Shire cuts Dermagraft, takes $650M loss

When Shire ($SPHG) picked up the regenerative medicine treatment Dermagraft in a $750 million deal a few years ago, it figured it would help take it to new places and bigger sales. Instead it quickly turned into a money-losing dog. So Shire, on to the next big thing with its $4.2 billion deal to buy ViroPharma ($VPHM), has decided it is high time to unload Dermagraft, even if it has to take a loss on the sale.
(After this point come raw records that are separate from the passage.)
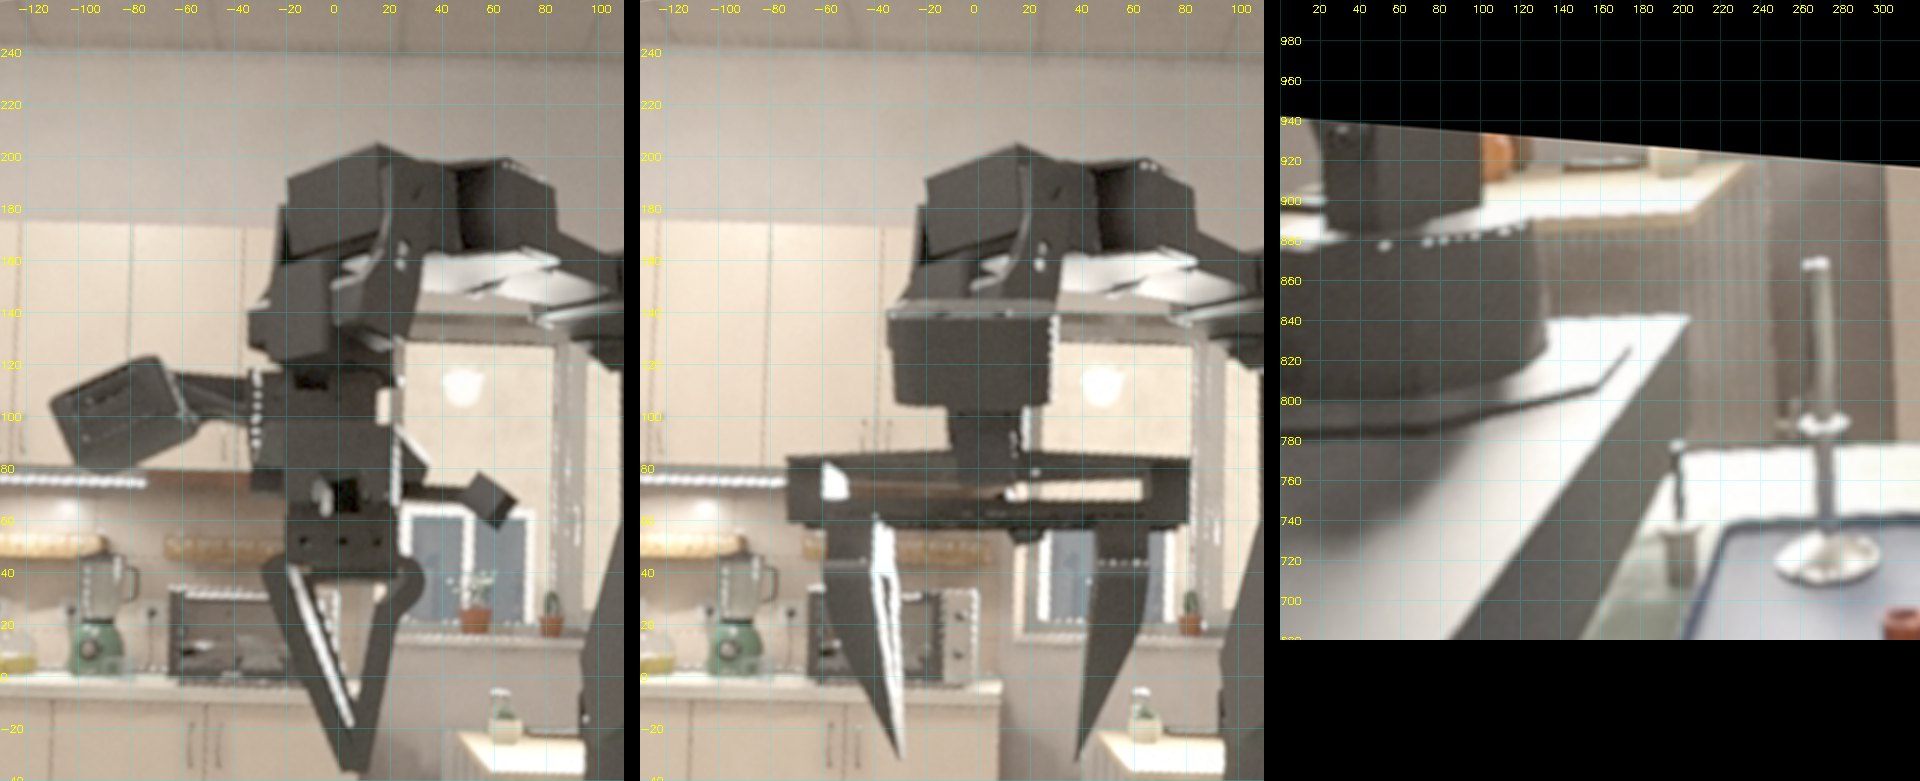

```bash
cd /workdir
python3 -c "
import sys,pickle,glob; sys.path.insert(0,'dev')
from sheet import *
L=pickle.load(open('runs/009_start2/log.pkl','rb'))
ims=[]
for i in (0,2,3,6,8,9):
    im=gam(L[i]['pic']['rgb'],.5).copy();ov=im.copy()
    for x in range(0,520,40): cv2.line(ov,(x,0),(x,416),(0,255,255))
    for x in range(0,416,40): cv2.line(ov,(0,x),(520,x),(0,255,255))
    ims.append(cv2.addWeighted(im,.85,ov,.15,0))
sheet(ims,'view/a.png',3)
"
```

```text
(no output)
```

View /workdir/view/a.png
The Ireland-based company acquired Dermagraft in 2011 in its $750 million buyout of Advanced BioHealing, maker of the diabetic foot ulcer treatment. Soon after it gave up on developing it for venous leg ulcers when it failed a trial. A recent ruling cut Medicare payments for Dermagraft. So Shire today said it is unloading the business to U.S.-based Organogenesis, taking a $650 million loss on the deal. Organogenesis doesn't even have to make a down payment but could pay Shire up to $300 million if it meets sales targets up to 2018. Organogenesis already has its own treatment for diabetic foot ulcers, Apligraf.

Analysts at Societe Generale welcomed the news, Reuters reports. "Any price for the divestment is better than Shire retaining a non-core, loss-making product," it told investors. "As such, we view the divestment as a positive move that should allow Shire to focus on its higher-growth profitable products elsewhere in its portfolio."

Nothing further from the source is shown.